By Anyang’ Nyong’o
anyongo@yahoo.com

How does an economy grow? That, perhaps, is a question that could very well be posed to college students taking Economics 101. The answer that could be given by a reasonably bright student could run like this. “An economy grows when people produce more goods and services for their own consumption and satisfaction and as surpluses to be sold to others who, in turn, inject more money into that economy. Over time, as these people continue to produce more so as to consume and sell more, they become richer...” Stop there.

“Richer” is the word, or “better off” if you like. When any government does things to stop its citizens living better something must have gone wrong with that government. There is something happening in Kenya today, which is affecting almost every ordinary Kenyan. Without having become richer or better off, Kenyans are finding out that they have to pay more money to access goods or services they need. The most terrible experience Kenyans are going through is to have to pay rates, taxes, rents, permits etc for services rendered by national and county government at phenomenal quantum than ever before. Some rates have been hiked up by 400 per cent while salaries and incomes either remain the same or have gone down due to inflation.

If it is the objective of government to “grow” the economy, then it is rather ironical that more and more money is being taken away from the people by the government instead of leaving this money in their pockets so that they can invest it in production and produce the goods they can consume or sell to improve their life.

Let me take a practical example in the city of Nairobi. This city continues to be in dire need of housing for people in all categories, particularly middle and lower income housing. This city also needs more office space to be developed so as to satisfy the growing demand but also help lower the price per unit space. Any tax policy should have this in mind before going on the rampage to harvest money from citizens.

I know that the real estate sector has been booming continuously since the Narc days. But that was because Narc’s Economic Recovery Strategy adopted a tax policy which was much more progressive than the current approach. At that point in time, more taxes were collected by broadening the tax base while lowering the tax rate. The economy also grew by leaps and bounds.

Today increasing the tax rate beyond the means of every taxpayer seems to be the in-thing. Rather than grow, we are witnessing stagnation or shrinkage of the economy. Housing development for medium and lower income Kenyans is, no doubt, stagnating and bordering on shrinking. A good example follows. Up to late last year, if one were to build a medium bungalow in Nairobi at the cost of Sh4.5 million, one would have paid about Sh8,000 to get the plans approved.

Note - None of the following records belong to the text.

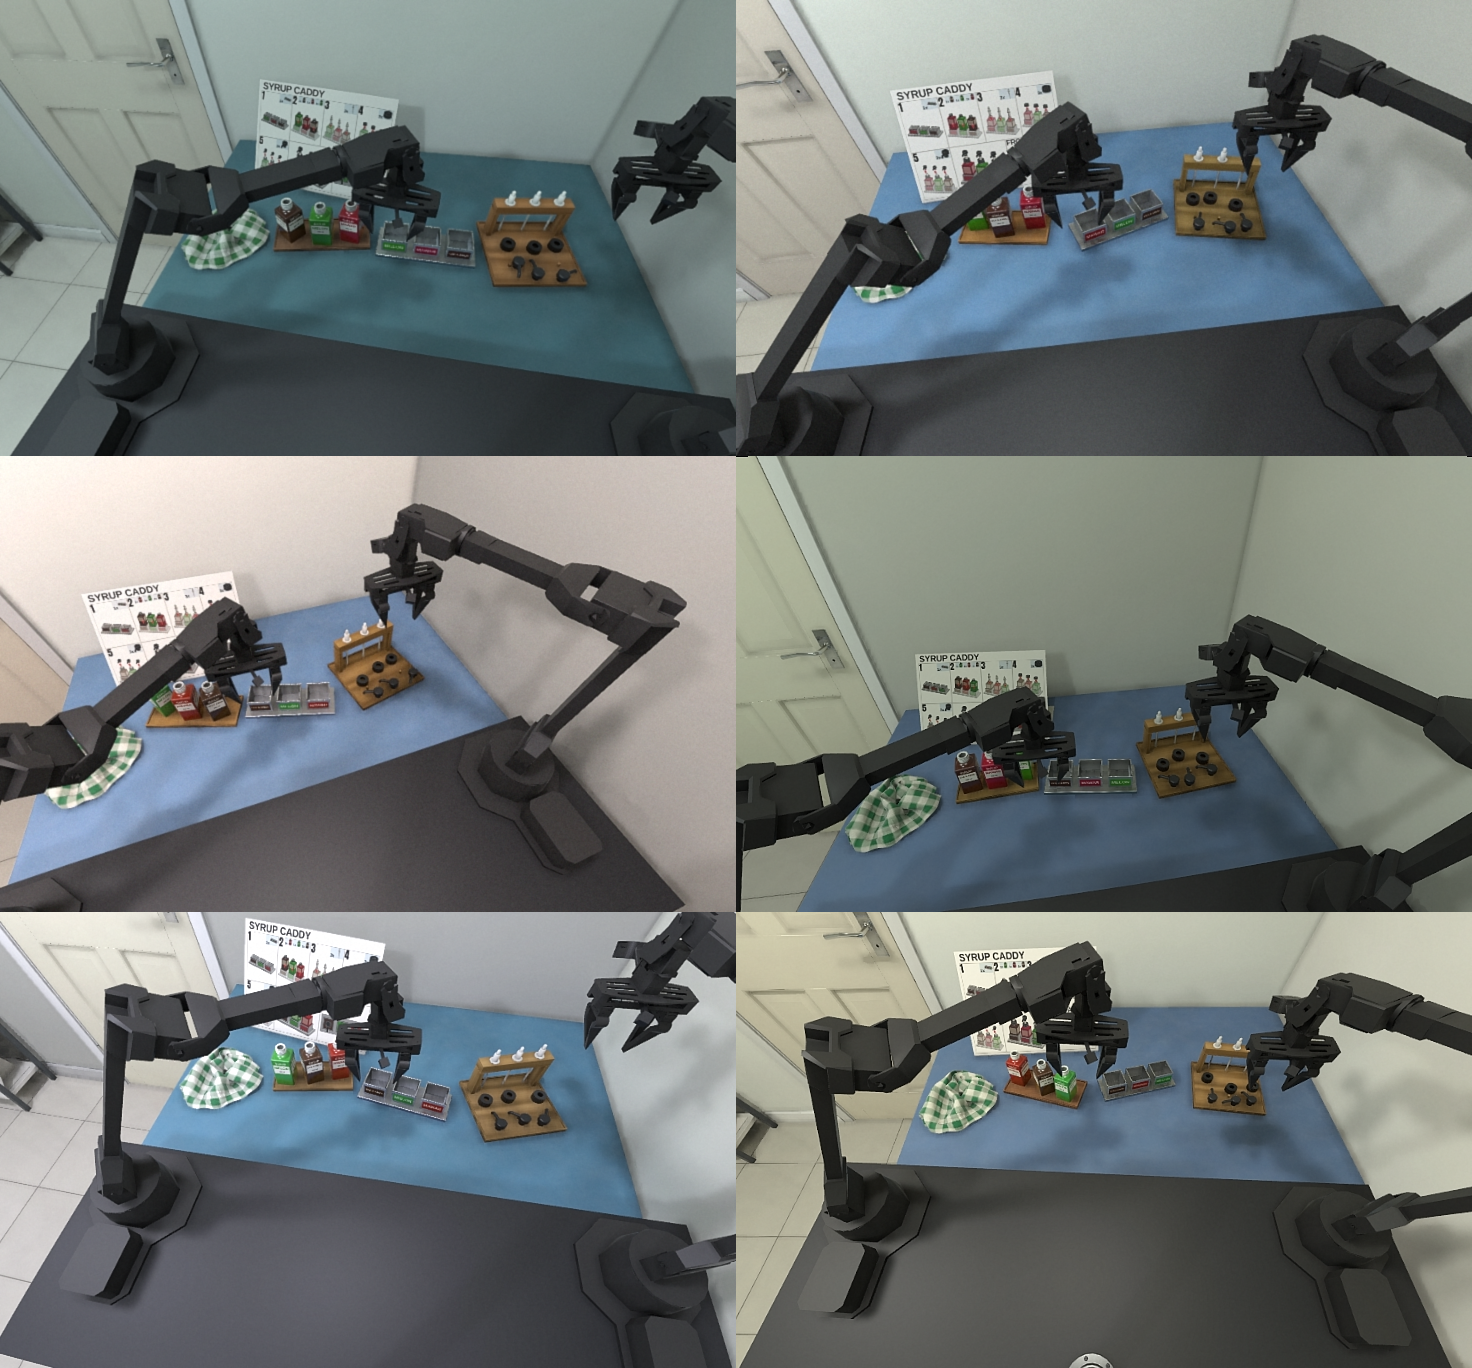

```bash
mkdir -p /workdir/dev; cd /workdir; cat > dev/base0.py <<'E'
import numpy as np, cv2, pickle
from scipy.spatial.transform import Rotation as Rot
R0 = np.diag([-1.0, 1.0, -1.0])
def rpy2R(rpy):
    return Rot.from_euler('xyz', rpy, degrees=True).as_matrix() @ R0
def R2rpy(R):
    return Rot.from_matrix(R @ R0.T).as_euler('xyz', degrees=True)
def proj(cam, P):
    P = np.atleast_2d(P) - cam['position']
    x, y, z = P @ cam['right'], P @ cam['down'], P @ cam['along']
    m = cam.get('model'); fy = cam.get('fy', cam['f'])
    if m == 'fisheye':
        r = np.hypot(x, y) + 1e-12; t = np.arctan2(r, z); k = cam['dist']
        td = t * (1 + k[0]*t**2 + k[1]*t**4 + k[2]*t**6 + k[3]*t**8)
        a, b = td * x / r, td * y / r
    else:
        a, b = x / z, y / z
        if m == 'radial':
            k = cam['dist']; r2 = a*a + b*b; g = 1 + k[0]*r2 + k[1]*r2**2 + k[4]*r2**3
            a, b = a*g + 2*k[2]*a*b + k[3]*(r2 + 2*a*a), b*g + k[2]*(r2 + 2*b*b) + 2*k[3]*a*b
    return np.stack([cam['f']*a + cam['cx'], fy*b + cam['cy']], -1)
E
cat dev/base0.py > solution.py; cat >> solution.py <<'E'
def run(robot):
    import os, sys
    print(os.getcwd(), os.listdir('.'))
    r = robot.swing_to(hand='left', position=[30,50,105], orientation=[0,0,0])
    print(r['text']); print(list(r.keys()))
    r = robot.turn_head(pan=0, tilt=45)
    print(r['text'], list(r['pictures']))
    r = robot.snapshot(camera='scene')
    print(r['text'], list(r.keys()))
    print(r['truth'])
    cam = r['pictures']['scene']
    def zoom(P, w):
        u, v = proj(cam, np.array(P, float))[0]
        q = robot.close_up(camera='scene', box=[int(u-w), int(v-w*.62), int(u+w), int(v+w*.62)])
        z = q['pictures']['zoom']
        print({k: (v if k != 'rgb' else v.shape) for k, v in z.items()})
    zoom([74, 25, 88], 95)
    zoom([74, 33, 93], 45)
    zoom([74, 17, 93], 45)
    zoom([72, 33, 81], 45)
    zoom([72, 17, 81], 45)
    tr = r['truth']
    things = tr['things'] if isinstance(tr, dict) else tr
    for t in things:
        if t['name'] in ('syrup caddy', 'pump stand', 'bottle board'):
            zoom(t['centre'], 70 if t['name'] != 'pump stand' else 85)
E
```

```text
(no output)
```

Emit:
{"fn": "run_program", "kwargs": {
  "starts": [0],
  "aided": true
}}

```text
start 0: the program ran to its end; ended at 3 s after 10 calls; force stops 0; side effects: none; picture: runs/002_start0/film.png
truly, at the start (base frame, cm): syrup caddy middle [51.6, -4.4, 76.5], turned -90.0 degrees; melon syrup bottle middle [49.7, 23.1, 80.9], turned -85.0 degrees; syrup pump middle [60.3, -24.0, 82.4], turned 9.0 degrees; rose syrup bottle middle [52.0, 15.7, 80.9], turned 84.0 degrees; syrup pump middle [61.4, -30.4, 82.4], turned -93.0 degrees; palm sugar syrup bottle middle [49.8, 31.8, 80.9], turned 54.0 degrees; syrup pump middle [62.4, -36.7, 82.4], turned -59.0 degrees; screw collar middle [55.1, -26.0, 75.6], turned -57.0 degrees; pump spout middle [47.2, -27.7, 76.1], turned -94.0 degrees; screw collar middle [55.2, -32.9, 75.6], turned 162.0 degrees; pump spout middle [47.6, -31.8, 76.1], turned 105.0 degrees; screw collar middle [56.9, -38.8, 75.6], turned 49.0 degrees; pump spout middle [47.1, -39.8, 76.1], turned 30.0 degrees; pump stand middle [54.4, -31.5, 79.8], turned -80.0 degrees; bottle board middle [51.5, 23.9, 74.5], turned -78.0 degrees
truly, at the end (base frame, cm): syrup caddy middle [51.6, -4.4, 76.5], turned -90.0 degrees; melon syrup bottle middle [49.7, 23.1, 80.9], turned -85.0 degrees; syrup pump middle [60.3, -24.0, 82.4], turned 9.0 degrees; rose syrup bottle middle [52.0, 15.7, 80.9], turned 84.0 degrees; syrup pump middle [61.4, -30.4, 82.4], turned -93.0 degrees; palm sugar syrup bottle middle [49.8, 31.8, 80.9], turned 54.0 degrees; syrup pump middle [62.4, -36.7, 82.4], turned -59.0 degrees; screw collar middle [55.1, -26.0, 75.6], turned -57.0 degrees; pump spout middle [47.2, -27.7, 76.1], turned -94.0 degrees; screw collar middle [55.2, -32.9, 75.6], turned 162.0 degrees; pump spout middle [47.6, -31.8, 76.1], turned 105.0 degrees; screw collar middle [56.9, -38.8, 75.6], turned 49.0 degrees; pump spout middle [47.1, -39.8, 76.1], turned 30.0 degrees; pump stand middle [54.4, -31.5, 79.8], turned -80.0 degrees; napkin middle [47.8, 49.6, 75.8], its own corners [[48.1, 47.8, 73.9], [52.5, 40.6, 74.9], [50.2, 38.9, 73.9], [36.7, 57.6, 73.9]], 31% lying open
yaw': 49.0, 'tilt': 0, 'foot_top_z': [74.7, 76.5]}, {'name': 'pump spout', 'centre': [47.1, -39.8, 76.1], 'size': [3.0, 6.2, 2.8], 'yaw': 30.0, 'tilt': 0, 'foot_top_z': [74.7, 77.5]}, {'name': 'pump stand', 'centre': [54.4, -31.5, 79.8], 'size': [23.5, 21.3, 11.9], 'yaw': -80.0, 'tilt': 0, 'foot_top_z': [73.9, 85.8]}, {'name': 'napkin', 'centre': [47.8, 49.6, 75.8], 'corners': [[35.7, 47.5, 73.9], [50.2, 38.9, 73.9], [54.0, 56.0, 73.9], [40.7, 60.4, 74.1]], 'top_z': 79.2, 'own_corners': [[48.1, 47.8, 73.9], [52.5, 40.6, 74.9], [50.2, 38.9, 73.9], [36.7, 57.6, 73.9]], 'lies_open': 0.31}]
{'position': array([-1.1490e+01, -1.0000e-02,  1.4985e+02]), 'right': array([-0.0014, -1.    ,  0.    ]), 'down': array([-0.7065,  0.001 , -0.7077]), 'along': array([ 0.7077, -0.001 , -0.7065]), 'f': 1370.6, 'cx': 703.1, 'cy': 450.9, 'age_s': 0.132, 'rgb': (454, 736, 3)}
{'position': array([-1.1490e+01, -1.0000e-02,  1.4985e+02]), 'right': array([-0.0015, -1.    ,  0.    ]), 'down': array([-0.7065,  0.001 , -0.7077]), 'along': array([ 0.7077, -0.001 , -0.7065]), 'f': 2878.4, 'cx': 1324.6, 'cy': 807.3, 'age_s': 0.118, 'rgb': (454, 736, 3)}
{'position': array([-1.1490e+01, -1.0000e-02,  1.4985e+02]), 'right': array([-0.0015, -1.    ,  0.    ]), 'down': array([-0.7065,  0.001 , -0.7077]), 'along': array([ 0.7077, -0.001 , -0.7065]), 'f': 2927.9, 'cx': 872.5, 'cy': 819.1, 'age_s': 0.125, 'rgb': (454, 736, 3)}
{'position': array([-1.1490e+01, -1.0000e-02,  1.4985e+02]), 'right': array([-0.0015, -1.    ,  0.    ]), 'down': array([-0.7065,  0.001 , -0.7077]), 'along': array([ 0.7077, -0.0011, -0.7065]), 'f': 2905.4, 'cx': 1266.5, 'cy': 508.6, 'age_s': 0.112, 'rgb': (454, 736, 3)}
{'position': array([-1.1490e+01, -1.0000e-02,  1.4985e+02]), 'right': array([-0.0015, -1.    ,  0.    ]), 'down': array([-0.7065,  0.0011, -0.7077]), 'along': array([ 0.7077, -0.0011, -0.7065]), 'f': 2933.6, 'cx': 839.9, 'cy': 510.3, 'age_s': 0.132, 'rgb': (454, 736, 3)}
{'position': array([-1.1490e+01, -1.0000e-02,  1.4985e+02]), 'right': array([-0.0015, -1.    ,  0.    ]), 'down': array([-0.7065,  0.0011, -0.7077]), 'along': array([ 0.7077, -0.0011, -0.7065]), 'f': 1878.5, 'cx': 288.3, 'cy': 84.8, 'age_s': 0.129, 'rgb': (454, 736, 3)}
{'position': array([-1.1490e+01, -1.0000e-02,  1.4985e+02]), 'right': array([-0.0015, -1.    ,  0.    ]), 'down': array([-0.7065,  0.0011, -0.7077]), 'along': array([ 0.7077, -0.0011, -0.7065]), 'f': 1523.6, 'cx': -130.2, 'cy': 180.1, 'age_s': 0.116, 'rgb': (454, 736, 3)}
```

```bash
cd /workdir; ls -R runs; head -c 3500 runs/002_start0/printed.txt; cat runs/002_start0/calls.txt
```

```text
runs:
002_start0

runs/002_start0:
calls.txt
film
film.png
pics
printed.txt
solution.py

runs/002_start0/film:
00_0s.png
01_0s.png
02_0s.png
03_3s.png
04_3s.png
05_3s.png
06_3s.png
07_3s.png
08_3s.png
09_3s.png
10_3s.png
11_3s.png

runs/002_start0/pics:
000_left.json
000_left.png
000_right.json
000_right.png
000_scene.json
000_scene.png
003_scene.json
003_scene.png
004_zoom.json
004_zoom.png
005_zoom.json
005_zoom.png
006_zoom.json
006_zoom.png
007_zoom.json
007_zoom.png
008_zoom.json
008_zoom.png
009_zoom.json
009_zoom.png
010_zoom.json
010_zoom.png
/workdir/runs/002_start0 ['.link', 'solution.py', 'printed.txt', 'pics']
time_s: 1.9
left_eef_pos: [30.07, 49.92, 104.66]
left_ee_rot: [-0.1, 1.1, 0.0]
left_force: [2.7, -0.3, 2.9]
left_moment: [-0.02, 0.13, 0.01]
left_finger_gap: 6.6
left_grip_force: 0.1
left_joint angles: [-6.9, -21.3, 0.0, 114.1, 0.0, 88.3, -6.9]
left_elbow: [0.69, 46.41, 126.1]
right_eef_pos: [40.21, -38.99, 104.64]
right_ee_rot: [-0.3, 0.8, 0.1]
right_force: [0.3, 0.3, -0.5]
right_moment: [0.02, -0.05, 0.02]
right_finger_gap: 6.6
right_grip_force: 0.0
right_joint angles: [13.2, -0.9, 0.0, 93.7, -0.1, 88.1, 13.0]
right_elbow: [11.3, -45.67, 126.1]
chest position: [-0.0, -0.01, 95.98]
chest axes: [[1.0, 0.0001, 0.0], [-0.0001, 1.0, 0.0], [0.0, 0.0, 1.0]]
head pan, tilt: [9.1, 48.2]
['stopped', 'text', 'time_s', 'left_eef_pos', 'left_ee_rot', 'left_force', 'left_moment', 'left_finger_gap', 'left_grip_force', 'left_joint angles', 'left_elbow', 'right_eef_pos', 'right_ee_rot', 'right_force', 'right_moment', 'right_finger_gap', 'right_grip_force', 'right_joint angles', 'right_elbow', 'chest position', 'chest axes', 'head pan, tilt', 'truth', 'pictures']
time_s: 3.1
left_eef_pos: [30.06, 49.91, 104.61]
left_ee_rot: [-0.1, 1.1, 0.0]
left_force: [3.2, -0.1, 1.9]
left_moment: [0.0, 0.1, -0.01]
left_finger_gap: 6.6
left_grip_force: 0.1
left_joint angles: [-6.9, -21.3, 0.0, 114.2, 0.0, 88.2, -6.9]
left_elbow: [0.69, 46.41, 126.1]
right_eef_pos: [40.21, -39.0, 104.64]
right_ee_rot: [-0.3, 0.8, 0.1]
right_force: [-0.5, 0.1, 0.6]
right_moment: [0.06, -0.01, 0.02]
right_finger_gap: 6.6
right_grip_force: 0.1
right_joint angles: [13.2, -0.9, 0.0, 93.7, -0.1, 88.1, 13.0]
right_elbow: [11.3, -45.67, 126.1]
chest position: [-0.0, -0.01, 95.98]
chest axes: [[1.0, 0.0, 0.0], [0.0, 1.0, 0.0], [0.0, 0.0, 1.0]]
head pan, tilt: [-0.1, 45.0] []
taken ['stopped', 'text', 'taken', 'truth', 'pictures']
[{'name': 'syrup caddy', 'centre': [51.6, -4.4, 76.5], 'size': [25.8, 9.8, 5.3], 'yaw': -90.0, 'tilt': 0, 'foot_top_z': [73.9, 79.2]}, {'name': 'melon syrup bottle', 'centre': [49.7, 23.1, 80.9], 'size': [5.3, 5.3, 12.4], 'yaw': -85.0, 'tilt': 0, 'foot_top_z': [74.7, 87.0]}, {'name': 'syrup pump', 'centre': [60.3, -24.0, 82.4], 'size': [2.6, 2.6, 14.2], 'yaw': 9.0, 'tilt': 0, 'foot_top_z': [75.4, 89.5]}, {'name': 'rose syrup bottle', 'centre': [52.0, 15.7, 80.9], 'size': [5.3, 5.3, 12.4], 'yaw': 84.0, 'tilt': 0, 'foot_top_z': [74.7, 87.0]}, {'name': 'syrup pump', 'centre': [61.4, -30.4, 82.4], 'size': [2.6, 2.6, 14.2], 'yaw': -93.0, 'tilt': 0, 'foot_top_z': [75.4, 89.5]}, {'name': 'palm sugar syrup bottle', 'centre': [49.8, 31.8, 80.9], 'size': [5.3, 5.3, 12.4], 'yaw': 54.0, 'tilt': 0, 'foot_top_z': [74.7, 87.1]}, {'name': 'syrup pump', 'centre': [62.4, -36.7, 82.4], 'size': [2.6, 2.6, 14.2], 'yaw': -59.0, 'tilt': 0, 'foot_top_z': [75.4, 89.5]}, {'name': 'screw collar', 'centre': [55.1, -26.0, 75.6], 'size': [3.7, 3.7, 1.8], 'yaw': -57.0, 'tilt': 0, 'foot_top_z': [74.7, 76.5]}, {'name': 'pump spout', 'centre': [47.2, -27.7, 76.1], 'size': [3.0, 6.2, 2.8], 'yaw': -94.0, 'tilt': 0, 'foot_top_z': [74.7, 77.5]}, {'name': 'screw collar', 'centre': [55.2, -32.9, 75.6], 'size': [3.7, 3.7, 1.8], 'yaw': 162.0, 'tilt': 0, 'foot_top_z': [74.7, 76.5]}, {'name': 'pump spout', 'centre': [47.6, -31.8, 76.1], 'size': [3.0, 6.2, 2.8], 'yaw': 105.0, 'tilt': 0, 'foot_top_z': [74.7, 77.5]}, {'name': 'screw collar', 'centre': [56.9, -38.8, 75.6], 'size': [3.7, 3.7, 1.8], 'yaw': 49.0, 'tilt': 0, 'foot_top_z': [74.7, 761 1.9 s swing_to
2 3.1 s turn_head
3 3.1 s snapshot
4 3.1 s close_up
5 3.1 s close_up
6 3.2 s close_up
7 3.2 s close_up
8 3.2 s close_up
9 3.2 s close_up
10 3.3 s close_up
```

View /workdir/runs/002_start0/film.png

As from December last year, this fee was increased to Sh55,000; that is over 600 per cent increase. For a medium income Kenyan civil servant who gets a loan from Harambee Sacco to build his first family house from a salary that has not been increased over the last five years, this is a very big disincentive to borrow money and improve one’s standard of living.

What is worse is when government does such things without according citizens any public hearing as consumers of government services. It is not enough to argue that the previous rates were too low.

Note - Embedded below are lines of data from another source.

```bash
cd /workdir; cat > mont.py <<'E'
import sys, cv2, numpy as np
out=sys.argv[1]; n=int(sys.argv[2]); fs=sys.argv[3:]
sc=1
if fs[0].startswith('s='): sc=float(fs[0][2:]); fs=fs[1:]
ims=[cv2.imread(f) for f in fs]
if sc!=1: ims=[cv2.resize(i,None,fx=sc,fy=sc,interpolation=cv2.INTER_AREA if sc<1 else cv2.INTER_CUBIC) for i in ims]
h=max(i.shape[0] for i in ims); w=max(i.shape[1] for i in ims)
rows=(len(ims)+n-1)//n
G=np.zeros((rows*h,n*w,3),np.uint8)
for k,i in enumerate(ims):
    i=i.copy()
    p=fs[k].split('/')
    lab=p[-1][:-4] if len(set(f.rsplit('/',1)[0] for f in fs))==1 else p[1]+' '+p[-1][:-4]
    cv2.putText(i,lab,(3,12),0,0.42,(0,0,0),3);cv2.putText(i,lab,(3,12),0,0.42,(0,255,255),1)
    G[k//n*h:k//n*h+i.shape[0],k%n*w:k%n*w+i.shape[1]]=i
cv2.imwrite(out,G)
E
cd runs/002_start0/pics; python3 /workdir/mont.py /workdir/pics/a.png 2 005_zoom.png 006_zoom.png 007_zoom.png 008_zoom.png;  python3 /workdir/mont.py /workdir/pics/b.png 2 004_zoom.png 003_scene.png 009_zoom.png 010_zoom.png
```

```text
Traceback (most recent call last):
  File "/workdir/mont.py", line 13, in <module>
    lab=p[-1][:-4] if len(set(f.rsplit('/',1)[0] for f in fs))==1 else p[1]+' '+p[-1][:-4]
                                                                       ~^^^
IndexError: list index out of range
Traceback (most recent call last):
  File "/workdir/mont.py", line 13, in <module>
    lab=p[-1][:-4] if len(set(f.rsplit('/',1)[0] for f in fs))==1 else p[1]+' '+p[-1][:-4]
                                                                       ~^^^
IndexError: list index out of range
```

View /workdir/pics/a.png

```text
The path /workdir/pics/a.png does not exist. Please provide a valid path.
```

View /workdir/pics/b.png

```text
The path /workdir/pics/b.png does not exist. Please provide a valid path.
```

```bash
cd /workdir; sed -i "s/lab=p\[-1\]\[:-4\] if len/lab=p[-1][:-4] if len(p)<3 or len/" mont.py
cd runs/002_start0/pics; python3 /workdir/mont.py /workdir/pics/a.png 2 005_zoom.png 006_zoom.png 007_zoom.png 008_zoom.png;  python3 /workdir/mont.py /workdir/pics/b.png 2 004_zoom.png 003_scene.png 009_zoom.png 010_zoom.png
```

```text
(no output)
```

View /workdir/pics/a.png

It is more important to seek to explain why they were low, what harm was done by such rates and why a 600 per cent increase is needed in the context where there is an unlikely improvement of services by the city at the same increased quantum. The tendency for government and quasi government institutions to charge an arm and a leg for services rendered without improving the quality of services has always rubbed Kenyans the wrong way.

For quite some time now Kenya Power Company (KPC) has been levying many taxes on electricity. Kenyans have dutifully paid their power bills without seeing any improvement in the services rendered by KPC. If anything, the more money KPC collects the more power outages we experience. In my rural home in Rata in Kisumu County, it is a standard practice by KPC to switch off power arbitrarily any time it rains. On calling the company’s emergency line the answer is always a standard one: technical hitch.

A most disturbing experience was last Monday when I reported power failure in Tom Mboya Estate in Kisumu due to some power lines touching each other. This situation was dangerous and required prompt action.

Having been reported to KPC Kisumu office at one o’clock, and following phone calls from me repeated umpteenth times, the emergency services finally arrived at the site at 9pm: 8 hours later!

If devolved government is to justify itself in the eyes of the people then its service delivery needs to be less costly, more efficient, more people centred and more sensitive to complaints whenever expressed.

Judging, however, with our experience so far, we may easily be transferring the bad manners in national government to county governments. The political culture of viewing governing as a favour to the people where rights are seen as privileges, civil servants act as civil masters and ordinary citizens viewed as helpless and seeking favours must be banished.